また、上記以外には、例えば、前記加工手段が、前記一次印刷データ中に含まれるカラー印刷用データを解析して、前記描画指令を前記GDIに対して与えた際に、前記GDIが、前記カラー印刷用データをよりデータ量が圧縮された単色印刷用データに変換し、該単色印刷用データを含む形式の前記二次印刷データを作成するという構成を採用するとよい。
【0022】
この場合、一次印刷データ中のカラー印刷用データを、単色印刷用データにしてからサーバー側へ送信するので、送信データ量を削減できる。

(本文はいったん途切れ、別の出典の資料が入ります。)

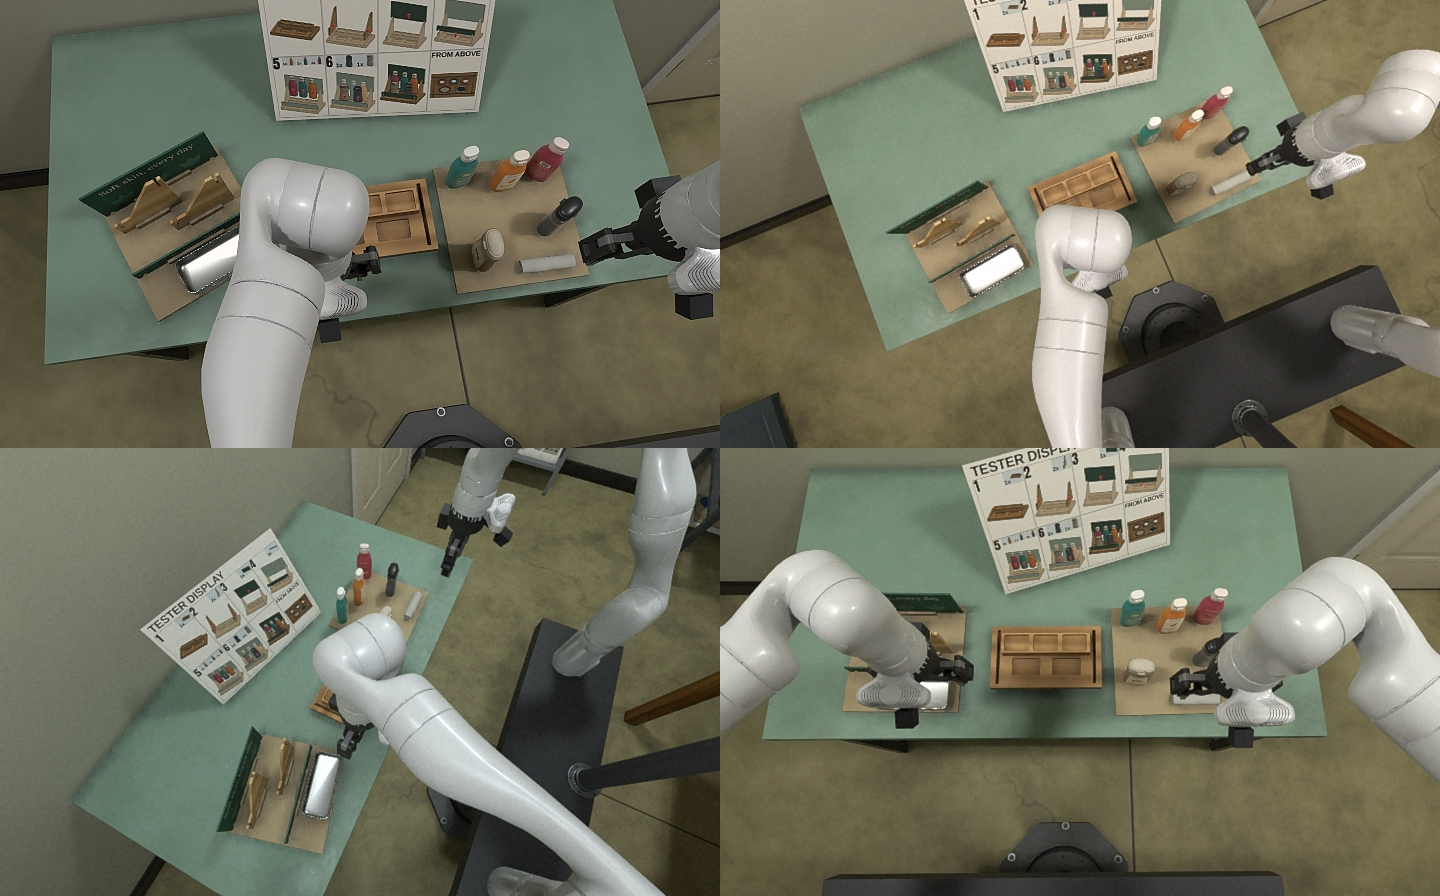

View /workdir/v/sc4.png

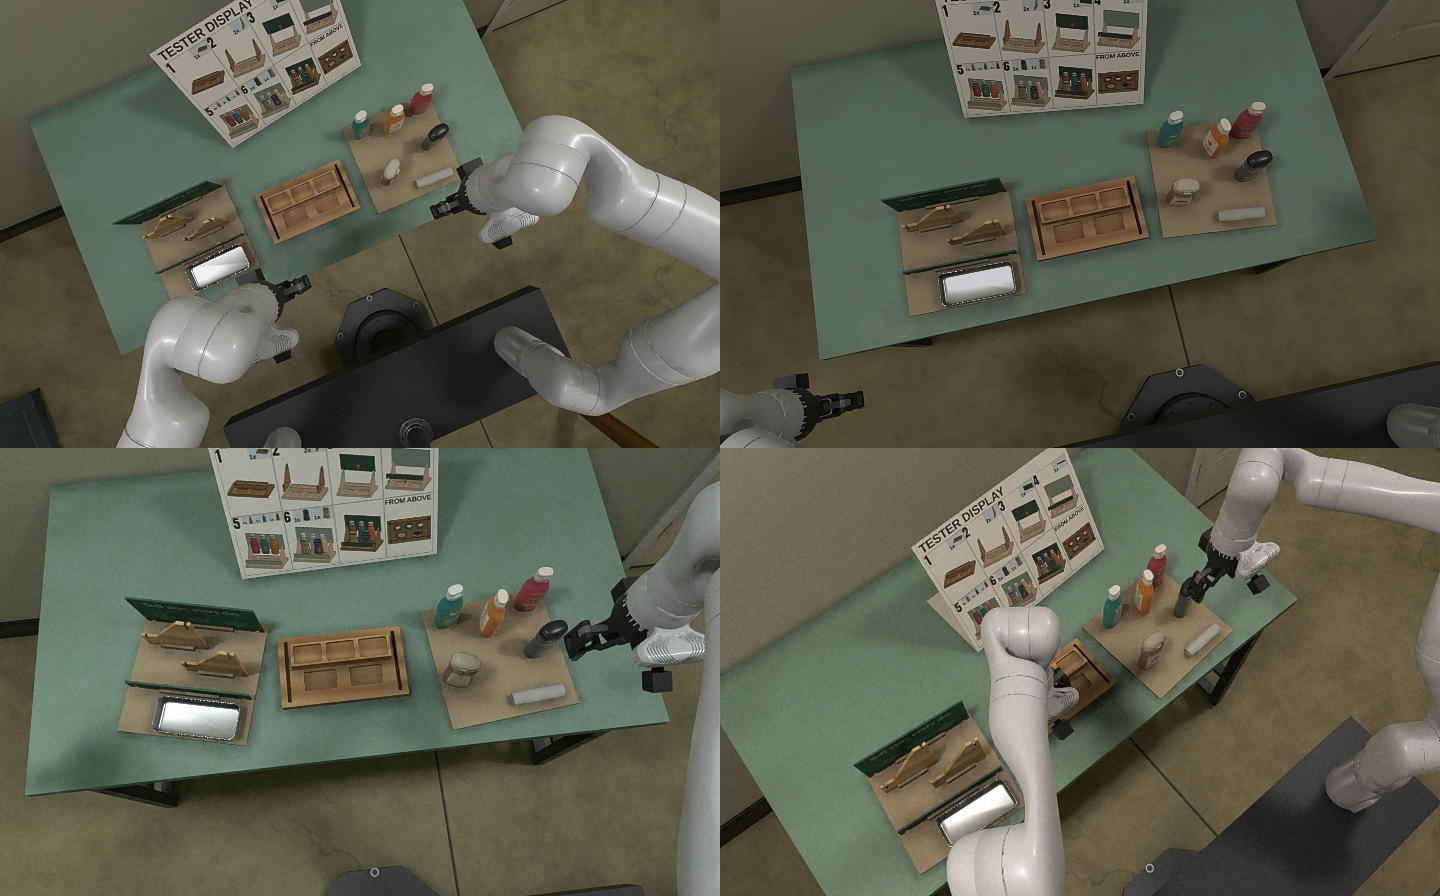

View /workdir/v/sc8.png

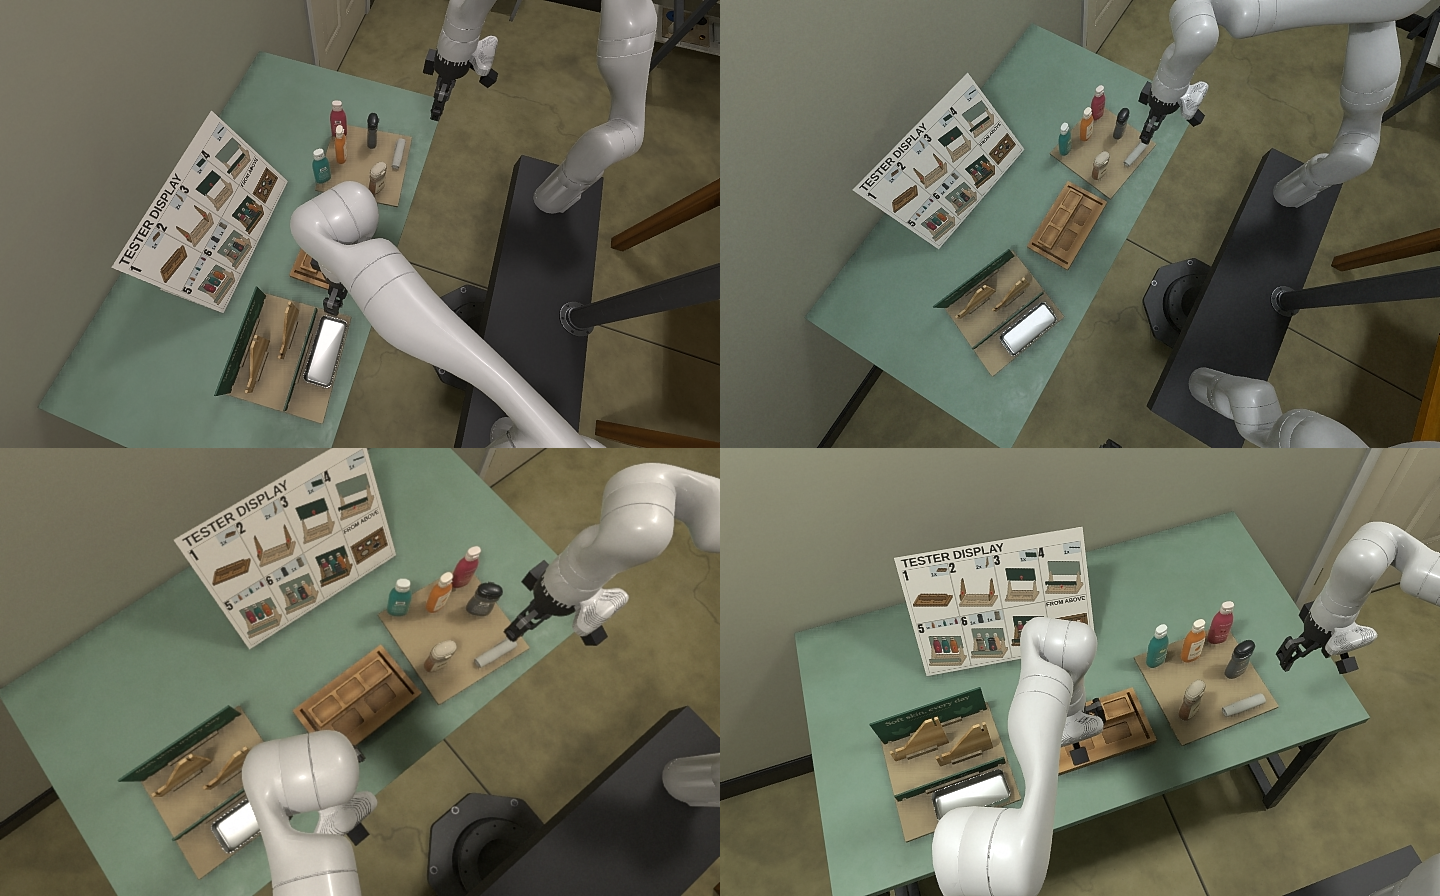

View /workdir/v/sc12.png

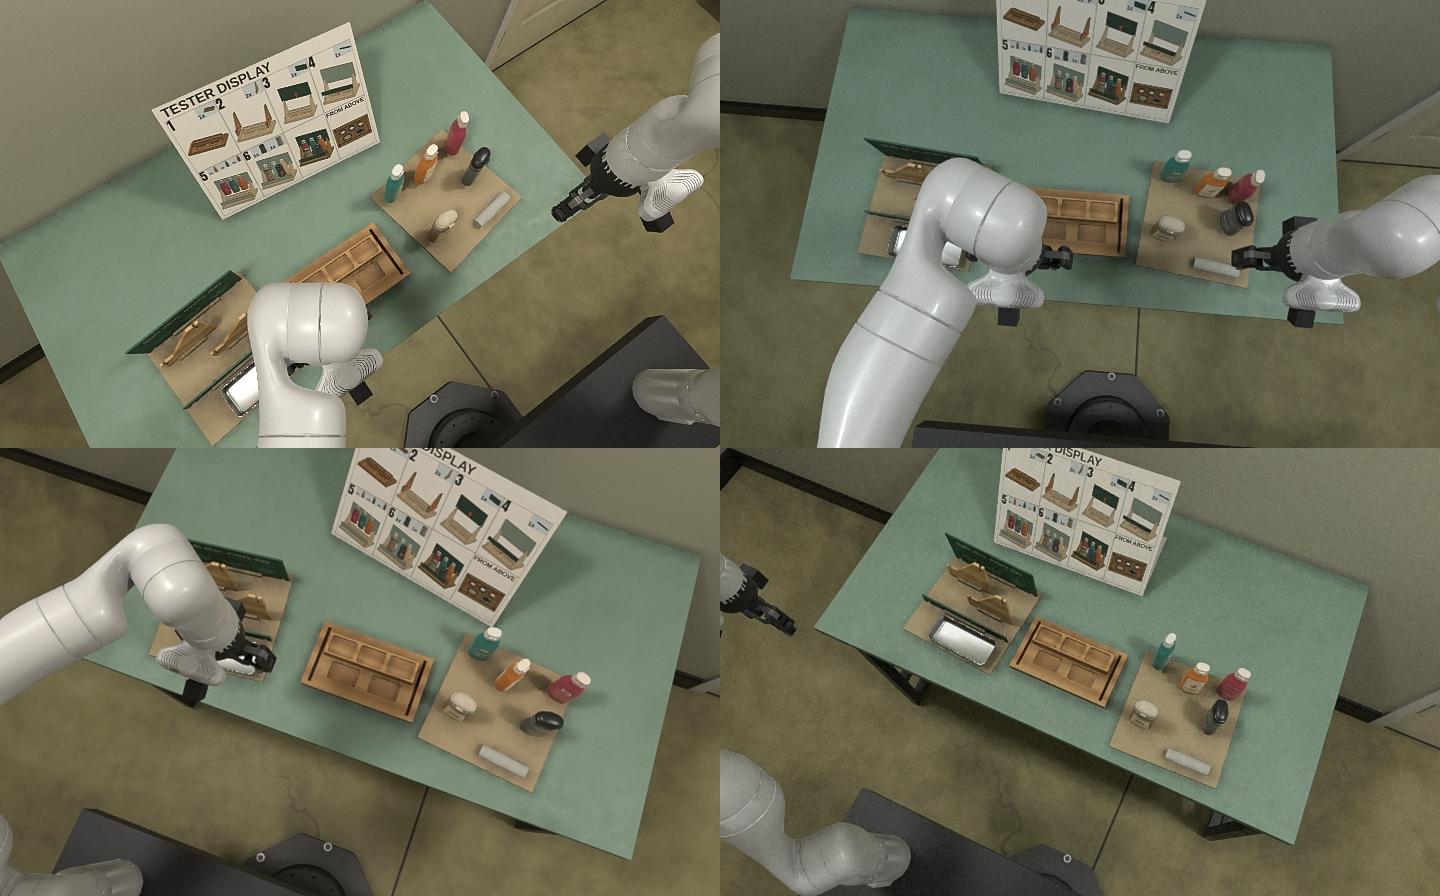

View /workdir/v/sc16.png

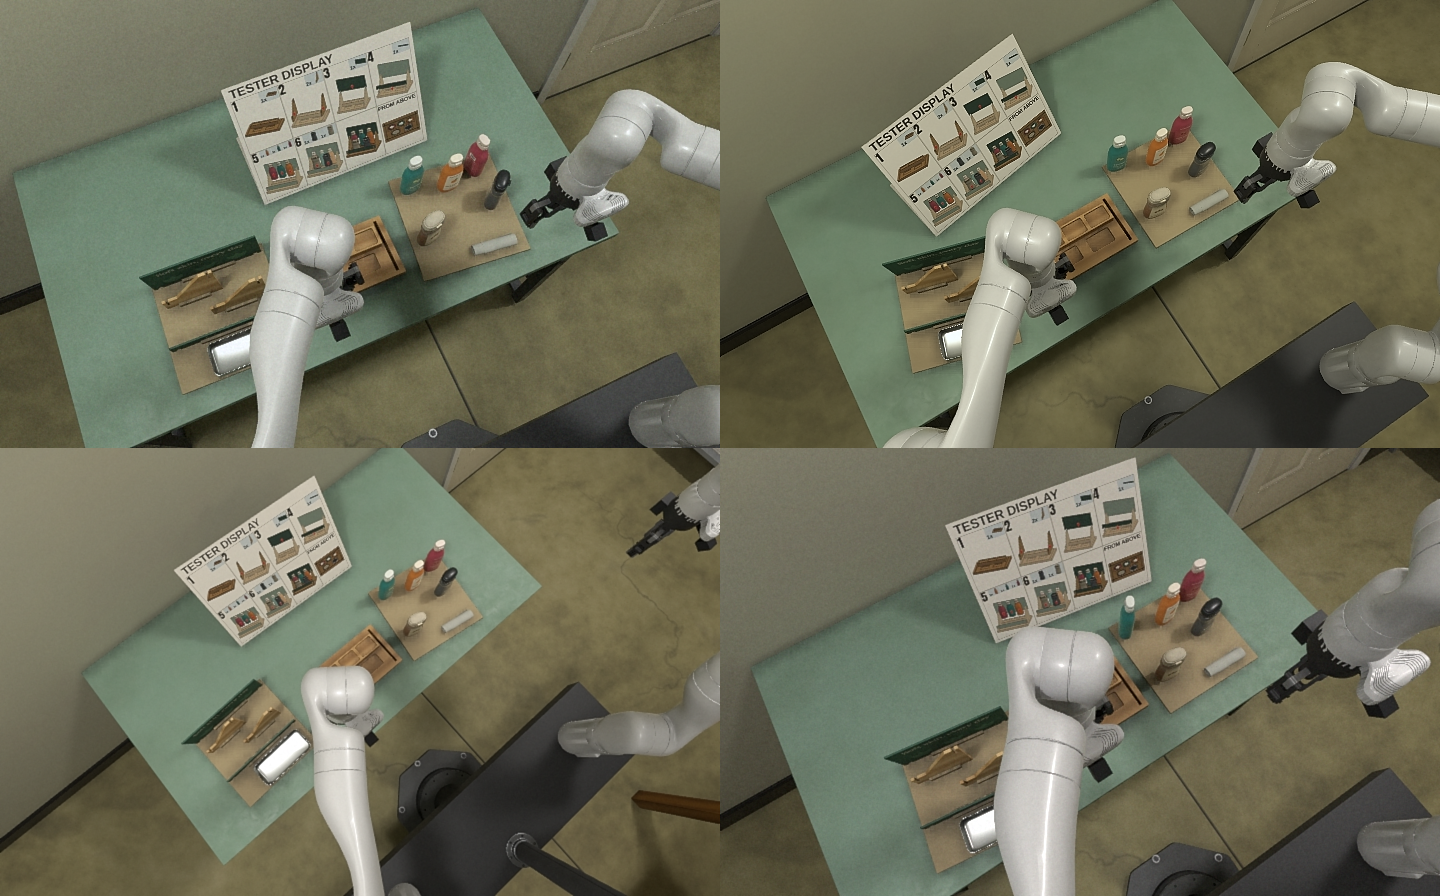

なお、このような構成は、単色印刷しかできない画像形成装置を利用している場合、あるいは、単色印刷しか実施しない場合に採用すると効果がある。
【0023】
また、上記以外には、前記加工手段が、前記一次印刷データ中に含まれる複数ページ分の単ページデータを解析して、前記描画指令を前記GDIに対して与えた際に、前記GDIが、各ページを縮小して1ページの中に配置してなるマルチページデータに変換し、該マルチページデータを含む形式の前記二次印刷データを作成するという構成を採用するとよい。
【0024】
この場合、一次印刷データ中の複数ページ分の単ページデータを、1ページ分のマルチページデータにしてからサーバー側へ送信するので、送信データ量を削減できる。
なお、このような構成は、2in1、4in1などと呼ばれるNin1形式のマルチページ印刷を利用する場合に効果がある。
【0025】
また、上記以外には、前記加工手段が、前記一次印刷データ中に含まれる複数レイヤー分の重ね合わせ用印刷データを解析して、前記描画指令を前記GDIに対して与えた際に、前記GDIが、各レイヤーを重ね合わせてなる重ね合わせ済み印刷データに変換し、該重ね合わせ済み印刷データを含む形式の前記二次印刷データを作成するという構成を採用するとよい。
【0026】
この場合、一次印刷データ中の複数レイヤー分の重ね合わせ用印刷データを、重ね合わせ済み印刷データにしてからサーバー側へ送信するので、送信データ量を削減できる。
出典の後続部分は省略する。